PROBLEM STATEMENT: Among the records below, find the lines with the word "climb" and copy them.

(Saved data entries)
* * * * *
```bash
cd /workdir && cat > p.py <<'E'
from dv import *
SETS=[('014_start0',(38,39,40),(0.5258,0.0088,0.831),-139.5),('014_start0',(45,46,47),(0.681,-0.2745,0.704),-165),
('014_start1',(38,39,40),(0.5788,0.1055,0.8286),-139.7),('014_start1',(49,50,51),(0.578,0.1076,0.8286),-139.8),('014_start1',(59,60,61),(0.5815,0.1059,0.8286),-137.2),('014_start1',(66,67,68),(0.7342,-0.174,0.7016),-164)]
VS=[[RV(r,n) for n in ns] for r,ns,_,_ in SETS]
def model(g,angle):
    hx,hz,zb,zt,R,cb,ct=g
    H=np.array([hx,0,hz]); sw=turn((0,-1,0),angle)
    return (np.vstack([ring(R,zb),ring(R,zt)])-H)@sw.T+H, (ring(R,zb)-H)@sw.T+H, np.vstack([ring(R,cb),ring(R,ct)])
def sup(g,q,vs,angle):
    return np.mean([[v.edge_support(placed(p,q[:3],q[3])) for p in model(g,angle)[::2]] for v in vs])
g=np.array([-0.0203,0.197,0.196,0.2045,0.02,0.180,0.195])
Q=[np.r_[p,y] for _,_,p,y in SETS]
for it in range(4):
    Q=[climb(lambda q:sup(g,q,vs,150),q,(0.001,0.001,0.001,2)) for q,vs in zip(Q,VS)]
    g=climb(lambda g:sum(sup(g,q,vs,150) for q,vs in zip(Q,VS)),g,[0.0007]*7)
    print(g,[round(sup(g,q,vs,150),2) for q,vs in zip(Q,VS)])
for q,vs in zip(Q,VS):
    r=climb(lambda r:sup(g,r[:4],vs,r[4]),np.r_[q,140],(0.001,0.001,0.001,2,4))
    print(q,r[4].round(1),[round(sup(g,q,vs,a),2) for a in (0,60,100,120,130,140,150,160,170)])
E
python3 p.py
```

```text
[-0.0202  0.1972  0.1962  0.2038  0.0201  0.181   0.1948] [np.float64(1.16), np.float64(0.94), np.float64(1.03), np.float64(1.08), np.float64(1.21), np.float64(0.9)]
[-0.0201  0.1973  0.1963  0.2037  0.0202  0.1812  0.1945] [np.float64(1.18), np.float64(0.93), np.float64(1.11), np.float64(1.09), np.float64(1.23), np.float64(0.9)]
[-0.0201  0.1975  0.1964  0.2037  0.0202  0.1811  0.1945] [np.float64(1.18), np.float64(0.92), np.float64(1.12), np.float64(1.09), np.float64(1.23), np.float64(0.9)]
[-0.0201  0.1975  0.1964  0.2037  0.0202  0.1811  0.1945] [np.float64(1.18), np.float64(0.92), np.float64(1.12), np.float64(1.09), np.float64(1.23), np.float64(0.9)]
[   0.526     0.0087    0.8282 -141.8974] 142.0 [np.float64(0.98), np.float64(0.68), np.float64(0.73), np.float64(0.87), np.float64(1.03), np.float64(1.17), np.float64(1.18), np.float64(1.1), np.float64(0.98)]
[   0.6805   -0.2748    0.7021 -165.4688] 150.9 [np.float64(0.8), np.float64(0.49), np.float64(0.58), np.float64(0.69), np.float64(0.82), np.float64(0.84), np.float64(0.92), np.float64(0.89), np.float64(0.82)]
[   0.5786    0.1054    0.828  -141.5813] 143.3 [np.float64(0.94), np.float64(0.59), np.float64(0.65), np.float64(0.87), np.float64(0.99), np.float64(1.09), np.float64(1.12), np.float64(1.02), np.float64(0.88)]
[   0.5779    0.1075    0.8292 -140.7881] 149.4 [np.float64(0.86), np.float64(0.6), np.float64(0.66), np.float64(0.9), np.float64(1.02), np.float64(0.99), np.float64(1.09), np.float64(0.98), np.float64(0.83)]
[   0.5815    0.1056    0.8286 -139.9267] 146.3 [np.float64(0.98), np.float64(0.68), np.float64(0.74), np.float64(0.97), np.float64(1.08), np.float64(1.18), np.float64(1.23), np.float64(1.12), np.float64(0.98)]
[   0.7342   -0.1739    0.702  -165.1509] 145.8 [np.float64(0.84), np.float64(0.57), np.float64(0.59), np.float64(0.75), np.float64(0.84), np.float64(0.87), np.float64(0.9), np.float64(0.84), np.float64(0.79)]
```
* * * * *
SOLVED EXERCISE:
    Q=[climb(lambda q:sup(g,q,vs,150),q,(0.001,0.001,0.001,2)) for q,vs in zip(Q,VS)]
    g=climb(lambda g:sum(sup(g,q,vs,150) for q,vs in zip(Q,VS)),g,[0.0007]*7)
    r=climb(lambda r:sup(g,r[:4],vs,r[4]),np.r_[q,140],(0.001,0.001,0.001,2,4))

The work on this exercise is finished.